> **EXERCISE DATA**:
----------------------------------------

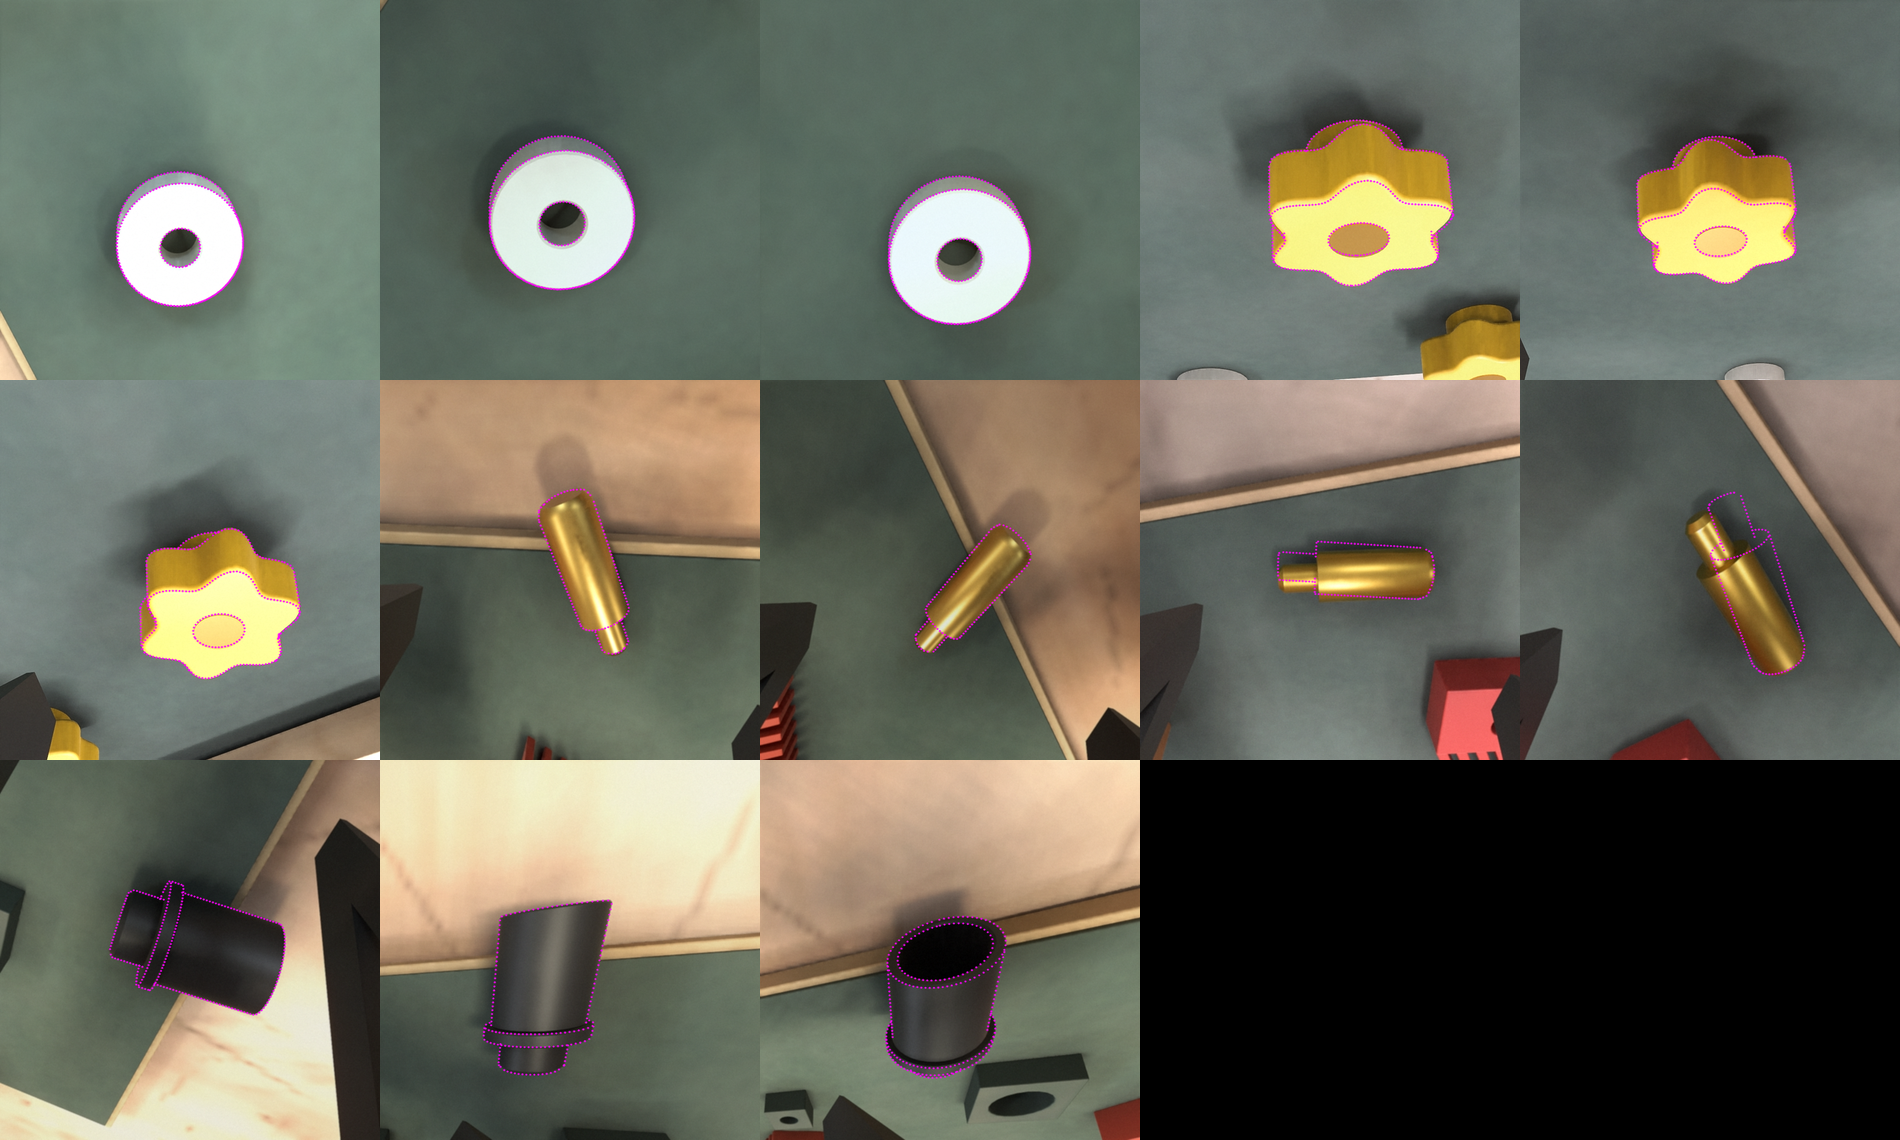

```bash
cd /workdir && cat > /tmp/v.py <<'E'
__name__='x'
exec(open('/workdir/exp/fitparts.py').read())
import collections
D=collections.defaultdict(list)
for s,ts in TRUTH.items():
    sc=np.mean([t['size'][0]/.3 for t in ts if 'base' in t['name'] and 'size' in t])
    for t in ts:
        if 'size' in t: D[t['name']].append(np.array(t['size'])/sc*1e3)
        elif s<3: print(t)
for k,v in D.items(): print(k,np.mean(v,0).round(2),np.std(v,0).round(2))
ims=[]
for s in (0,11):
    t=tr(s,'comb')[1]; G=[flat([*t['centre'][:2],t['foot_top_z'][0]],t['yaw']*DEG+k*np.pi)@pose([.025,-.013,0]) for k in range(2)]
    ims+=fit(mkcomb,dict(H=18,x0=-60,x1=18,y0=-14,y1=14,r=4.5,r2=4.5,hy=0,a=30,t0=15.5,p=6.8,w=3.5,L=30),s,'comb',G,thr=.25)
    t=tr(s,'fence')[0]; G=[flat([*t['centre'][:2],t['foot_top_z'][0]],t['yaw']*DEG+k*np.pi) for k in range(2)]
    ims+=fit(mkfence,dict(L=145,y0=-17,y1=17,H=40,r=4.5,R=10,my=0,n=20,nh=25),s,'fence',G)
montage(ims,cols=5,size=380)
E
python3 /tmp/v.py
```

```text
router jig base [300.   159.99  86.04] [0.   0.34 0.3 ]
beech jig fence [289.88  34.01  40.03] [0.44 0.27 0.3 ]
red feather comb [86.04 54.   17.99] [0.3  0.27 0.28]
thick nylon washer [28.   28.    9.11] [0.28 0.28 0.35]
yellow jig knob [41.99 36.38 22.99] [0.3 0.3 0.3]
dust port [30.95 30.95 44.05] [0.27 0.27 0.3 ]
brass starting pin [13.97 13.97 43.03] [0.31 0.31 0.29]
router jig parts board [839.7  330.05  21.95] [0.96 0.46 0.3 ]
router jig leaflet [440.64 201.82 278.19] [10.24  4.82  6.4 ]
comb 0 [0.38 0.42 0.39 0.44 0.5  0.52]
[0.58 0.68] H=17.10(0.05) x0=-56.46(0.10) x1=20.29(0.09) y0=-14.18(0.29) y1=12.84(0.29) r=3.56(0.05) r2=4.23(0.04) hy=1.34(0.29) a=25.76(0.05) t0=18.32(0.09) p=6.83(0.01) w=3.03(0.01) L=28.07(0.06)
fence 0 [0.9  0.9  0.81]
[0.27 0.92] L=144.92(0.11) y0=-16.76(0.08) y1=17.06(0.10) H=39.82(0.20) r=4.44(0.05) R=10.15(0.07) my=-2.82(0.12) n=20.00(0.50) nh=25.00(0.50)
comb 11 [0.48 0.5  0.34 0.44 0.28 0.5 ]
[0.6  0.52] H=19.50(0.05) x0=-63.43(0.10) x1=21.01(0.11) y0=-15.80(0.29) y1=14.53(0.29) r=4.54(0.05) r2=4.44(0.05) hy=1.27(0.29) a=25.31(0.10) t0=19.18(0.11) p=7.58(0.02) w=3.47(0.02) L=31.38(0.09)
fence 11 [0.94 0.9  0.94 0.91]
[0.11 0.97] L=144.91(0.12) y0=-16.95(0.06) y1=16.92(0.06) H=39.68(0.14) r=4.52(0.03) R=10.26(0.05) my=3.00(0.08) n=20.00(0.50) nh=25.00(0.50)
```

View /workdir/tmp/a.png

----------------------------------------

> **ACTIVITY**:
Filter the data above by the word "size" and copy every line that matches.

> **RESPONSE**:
    sc=np.mean([t['size'][0]/.3 for t in ts if 'base' in t['name'] and 'size' in t])
        if 'size' in t: D[t['name']].append(np.array(t['size'])/sc*1e3)
montage(ims,cols=5,size=380)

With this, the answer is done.